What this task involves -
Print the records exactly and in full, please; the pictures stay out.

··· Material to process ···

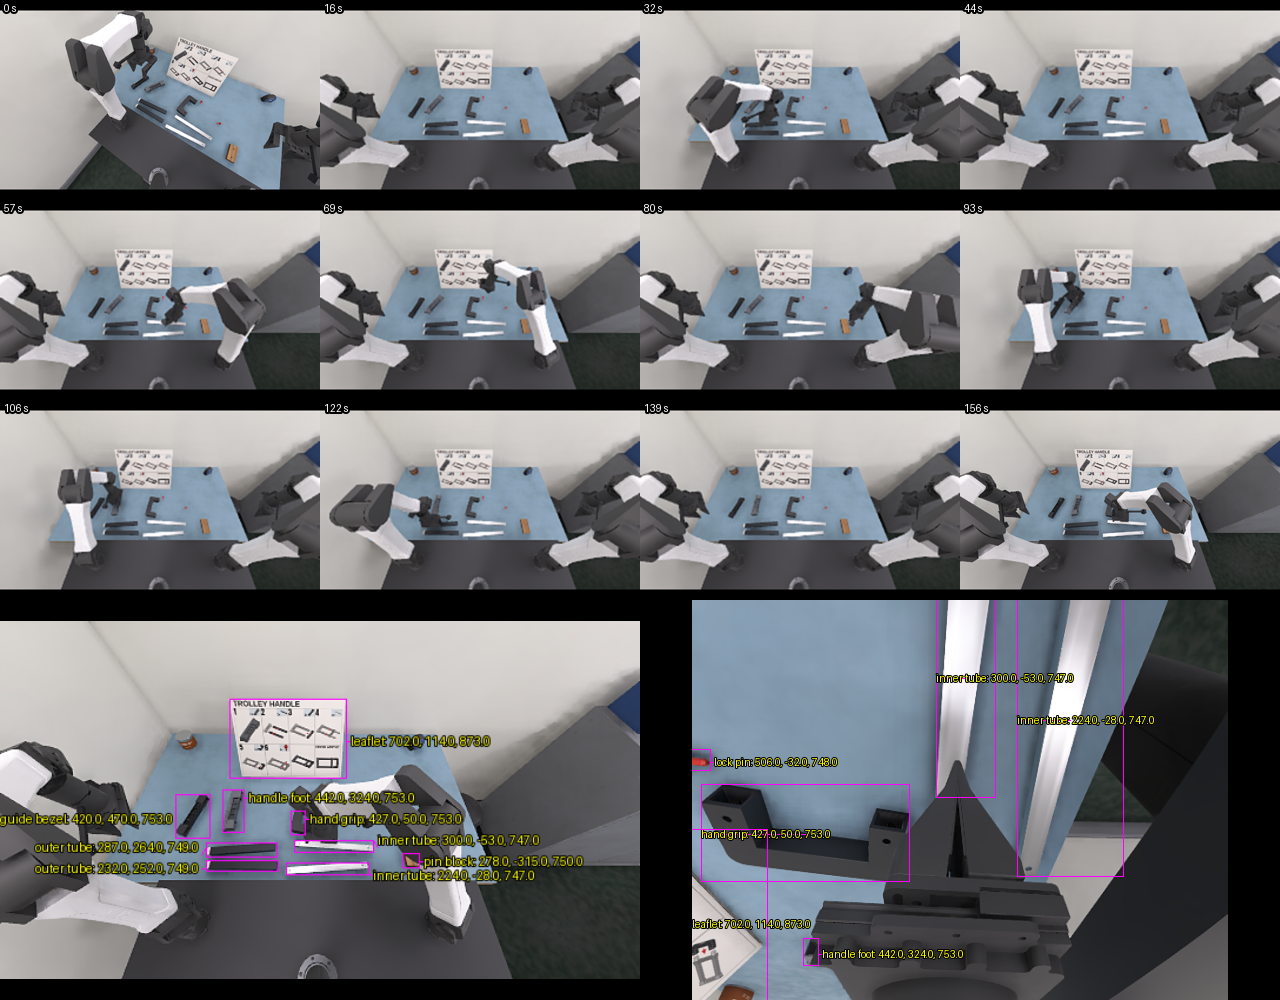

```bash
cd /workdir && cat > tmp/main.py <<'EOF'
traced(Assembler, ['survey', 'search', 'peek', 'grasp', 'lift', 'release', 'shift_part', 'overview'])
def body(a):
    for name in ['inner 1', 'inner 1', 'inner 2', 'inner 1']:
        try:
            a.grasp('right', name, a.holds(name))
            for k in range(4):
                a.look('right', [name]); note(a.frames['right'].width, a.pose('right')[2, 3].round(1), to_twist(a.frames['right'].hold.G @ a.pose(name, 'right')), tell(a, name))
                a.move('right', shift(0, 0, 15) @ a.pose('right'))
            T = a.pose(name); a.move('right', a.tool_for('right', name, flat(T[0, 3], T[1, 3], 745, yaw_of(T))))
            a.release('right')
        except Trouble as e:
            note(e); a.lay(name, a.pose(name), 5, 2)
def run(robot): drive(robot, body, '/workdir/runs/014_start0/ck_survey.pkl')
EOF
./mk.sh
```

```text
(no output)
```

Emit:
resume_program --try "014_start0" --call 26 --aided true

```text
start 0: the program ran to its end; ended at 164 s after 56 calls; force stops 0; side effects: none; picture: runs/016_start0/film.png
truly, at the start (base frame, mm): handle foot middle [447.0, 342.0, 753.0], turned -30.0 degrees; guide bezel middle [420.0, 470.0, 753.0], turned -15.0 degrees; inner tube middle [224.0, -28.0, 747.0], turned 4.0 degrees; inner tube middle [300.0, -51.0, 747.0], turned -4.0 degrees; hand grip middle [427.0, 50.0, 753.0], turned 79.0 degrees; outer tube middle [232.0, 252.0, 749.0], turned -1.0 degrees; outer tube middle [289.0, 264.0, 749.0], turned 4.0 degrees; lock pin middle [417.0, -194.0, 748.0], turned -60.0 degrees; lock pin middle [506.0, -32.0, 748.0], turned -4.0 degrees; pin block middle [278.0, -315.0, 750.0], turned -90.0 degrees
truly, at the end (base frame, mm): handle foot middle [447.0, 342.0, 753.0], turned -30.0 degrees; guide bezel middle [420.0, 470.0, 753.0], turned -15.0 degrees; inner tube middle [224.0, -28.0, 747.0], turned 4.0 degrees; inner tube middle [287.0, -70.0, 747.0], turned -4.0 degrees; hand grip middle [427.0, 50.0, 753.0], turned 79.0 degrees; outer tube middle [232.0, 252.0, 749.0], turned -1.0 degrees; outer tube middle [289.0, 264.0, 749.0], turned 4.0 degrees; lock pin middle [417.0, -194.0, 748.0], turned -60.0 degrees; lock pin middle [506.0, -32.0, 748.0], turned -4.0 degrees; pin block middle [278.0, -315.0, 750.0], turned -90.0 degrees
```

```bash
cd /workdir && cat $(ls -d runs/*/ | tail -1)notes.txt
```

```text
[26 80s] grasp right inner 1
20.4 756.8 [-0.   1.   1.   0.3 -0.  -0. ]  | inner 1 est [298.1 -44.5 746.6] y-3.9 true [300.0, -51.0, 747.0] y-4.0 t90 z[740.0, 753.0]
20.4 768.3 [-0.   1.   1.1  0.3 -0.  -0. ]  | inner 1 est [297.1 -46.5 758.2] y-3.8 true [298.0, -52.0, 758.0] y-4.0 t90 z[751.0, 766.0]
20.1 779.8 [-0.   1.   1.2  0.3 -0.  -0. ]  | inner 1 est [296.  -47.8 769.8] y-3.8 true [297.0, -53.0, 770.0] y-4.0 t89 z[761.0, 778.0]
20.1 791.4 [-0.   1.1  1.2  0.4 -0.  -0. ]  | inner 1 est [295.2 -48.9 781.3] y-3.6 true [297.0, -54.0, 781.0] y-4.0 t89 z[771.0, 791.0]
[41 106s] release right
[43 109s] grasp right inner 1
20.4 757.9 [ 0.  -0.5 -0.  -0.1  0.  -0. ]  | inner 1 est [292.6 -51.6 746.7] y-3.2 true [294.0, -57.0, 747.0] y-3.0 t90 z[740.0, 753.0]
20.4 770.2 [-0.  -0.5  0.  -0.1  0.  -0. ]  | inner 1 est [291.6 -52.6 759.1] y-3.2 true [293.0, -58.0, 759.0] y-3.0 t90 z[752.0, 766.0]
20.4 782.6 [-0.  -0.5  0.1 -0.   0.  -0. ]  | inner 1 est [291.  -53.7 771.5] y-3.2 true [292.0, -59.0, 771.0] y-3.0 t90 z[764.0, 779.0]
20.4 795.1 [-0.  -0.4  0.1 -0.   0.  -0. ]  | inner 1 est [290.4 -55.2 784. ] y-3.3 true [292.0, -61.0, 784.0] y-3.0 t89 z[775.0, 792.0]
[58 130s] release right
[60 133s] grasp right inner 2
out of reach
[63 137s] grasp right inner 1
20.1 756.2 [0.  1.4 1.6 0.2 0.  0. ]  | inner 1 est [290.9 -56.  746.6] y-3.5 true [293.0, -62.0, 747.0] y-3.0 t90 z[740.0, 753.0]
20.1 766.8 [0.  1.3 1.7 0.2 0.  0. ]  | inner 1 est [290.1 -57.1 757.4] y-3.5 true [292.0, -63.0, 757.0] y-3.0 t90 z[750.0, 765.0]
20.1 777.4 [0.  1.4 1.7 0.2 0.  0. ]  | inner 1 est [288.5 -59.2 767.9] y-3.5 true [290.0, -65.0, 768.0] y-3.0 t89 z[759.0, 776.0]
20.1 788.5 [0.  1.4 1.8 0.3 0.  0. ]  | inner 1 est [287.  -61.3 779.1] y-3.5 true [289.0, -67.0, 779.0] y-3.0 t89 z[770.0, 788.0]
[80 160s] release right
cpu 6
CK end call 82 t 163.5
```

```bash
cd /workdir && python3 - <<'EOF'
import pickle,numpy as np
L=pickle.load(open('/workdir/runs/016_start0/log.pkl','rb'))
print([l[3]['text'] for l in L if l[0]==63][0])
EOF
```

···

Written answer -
```bash
cd /workdir && cat > tmp/main.py <<'EOF'
traced(Assembler, ['survey', 'search', 'peek', 'grasp', 'lift', 'release', 'shift_part', 'overview'])
def body(a):
    for name in ['inner 1', 'inner 1', 'inner 2', 'inner 1']:
        try:
            a.grasp('right', name, a.holds(name))
            for k in range(4):
                a.look('right', [name]); note(a.frames['right'].width, a.pose('right')[2, 3].round(1), to_twist(a.frames['right'].hold.G @ a.pose(name, 'right')), tell(a, name))
                a.move('right', shift(0, 0, 15) @ a.pose('right'))
            T = a.pose(name); a.move('right', a.tool_for('right', name, flat(T[0, 3], T[1, 3], 745, yaw_of(T))))
            a.release('right')
        except Trouble as e:
            note(e); a.lay(name, a.pose(name), 5, 2)
def run(robot): drive(robot, body, '/workdir/runs/014_start0/ck_survey.pkl')
EOF
./mk.sh
```

```text
(no output)
```

Emit:
resume_program --try "014_start0" --call 26 --aided true

```text
start 0: the program ran to its end; ended at 164 s after 56 calls; force stops 0; side effects: none; picture: runs/016_start0/film.png
truly, at the start (base frame, mm): handle foot middle [447.0, 342.0, 753.0], turned -30.0 degrees; guide bezel middle [420.0, 470.0, 753.0], turned -15.0 degrees; inner tube middle [224.0, -28.0, 747.0], turned 4.0 degrees; inner tube middle [300.0, -51.0, 747.0], turned -4.0 degrees; hand grip middle [427.0, 50.0, 753.0], turned 79.0 degrees; outer tube middle [232.0, 252.0, 749.0], turned -1.0 degrees; outer tube middle [289.0, 264.0, 749.0], turned 4.0 degrees; lock pin middle [417.0, -194.0, 748.0], turned -60.0 degrees; lock pin middle [506.0, -32.0, 748.0], turned -4.0 degrees; pin block middle [278.0, -315.0, 750.0], turned -90.0 degrees
truly, at the end (base frame, mm): handle foot middle [447.0, 342.0, 753.0], turned -30.0 degrees; guide bezel middle [420.0, 470.0, 753.0], turned -15.0 degrees; inner tube middle [224.0, -28.0, 747.0], turned 4.0 degrees; inner tube middle [287.0, -70.0, 747.0], turned -4.0 degrees; hand grip middle [427.0, 50.0, 753.0], turned 79.0 degrees; outer tube middle [232.0, 252.0, 749.0], turned -1.0 degrees; outer tube middle [289.0, 264.0, 749.0], turned 4.0 degrees; lock pin middle [417.0, -194.0, 748.0], turned -60.0 degrees; lock pin middle [506.0, -32.0, 748.0], turned -4.0 degrees; pin block middle [278.0, -315.0, 750.0], turned -90.0 degrees
```

```bash
cd /workdir && cat $(ls -d runs/*/ | tail -1)notes.txt
```

```text
[26 80s] grasp right inner 1
20.4 756.8 [-0.   1.   1.   0.3 -0.  -0. ]  | inner 1 est [298.1 -44.5 746.6] y-3.9 true [300.0, -51.0, 747.0] y-4.0 t90 z[740.0, 753.0]
20.4 768.3 [-0.   1.   1.1  0.3 -0.  -0. ]  | inner 1 est [297.1 -46.5 758.2] y-3.8 true [298.0, -52.0, 758.0] y-4.0 t90 z[751.0, 766.0]
20.1 779.8 [-0.   1.   1.2  0.3 -0.  -0. ]  | inner 1 est [296.  -47.8 769.8] y-3.8 true [297.0, -53.0, 770.0] y-4.0 t89 z[761.0, 778.0]
20.1 791.4 [-0.   1.1  1.2  0.4 -0.  -0. ]  | inner 1 est [295.2 -48.9 781.3] y-3.6 true [297.0, -54.0, 781.0] y-4.0 t89 z[771.0, 791.0]
[41 106s] release right
[43 109s] grasp right inner 1
20.4 757.9 [ 0.  -0.5 -0.  -0.1  0.  -0. ]  | inner 1 est [292.6 -51.6 746.7] y-3.2 true [294.0, -57.0, 747.0] y-3.0 t90 z[740.0, 753.0]
20.4 770.2 [-0.  -0.5  0.  -0.1  0.  -0. ]  | inner 1 est [291.6 -52.6 759.1] y-3.2 true [293.0, -58.0, 759.0] y-3.0 t90 z[752.0, 766.0]
20.4 782.6 [-0.  -0.5  0.1 -0.   0.  -0. ]  | inner 1 est [291.  -53.7 771.5] y-3.2 true [292.0, -59.0, 771.0] y-3.0 t90 z[764.0, 779.0]
20.4 795.1 [-0.  -0.4  0.1 -0.   0.  -0. ]  | inner 1 est [290.4 -55.2 784. ] y-3.3 true [292.0, -61.0, 784.0] y-3.0 t89 z[775.0, 792.0]
[58 130s] release right
[60 133s] grasp right inner 2
out of reach
[63 137s] grasp right inner 1
20.1 756.2 [0.  1.4 1.6 0.2 0.  0. ]  | inner 1 est [290.9 -56.  746.6] y-3.5 true [293.0, -62.0, 747.0] y-3.0 t90 z[740.0, 753.0]
20.1 766.8 [0.  1.3 1.7 0.2 0.  0. ]  | inner 1 est [290.1 -57.1 757.4] y-3.5 true [292.0, -63.0, 757.0] y-3.0 t90 z[750.0, 765.0]
20.1 777.4 [0.  1.4 1.7 0.2 0.  0. ]  | inner 1 est [288.5 -59.2 767.9] y-3.5 true [290.0, -65.0, 768.0] y-3.0 t89 z[759.0, 776.0]
20.1 788.5 [0.  1.4 1.8 0.3 0.  0. ]  | inner 1 est [287.  -61.3 779.1] y-3.5 true [289.0, -67.0, 779.0] y-3.0 t89 z[770.0, 788.0]
[80 160s] release right
cpu 6
CK end call 82 t 163.5
```

```bash
cd /workdir && python3 - <<'EOF'
import pickle,numpy as np
L=pickle.load(open('/workdir/runs/016_start0/log.pkl','rb'))
print([l[3]['text'] for l in L if l[0]==63][0])
EOF
```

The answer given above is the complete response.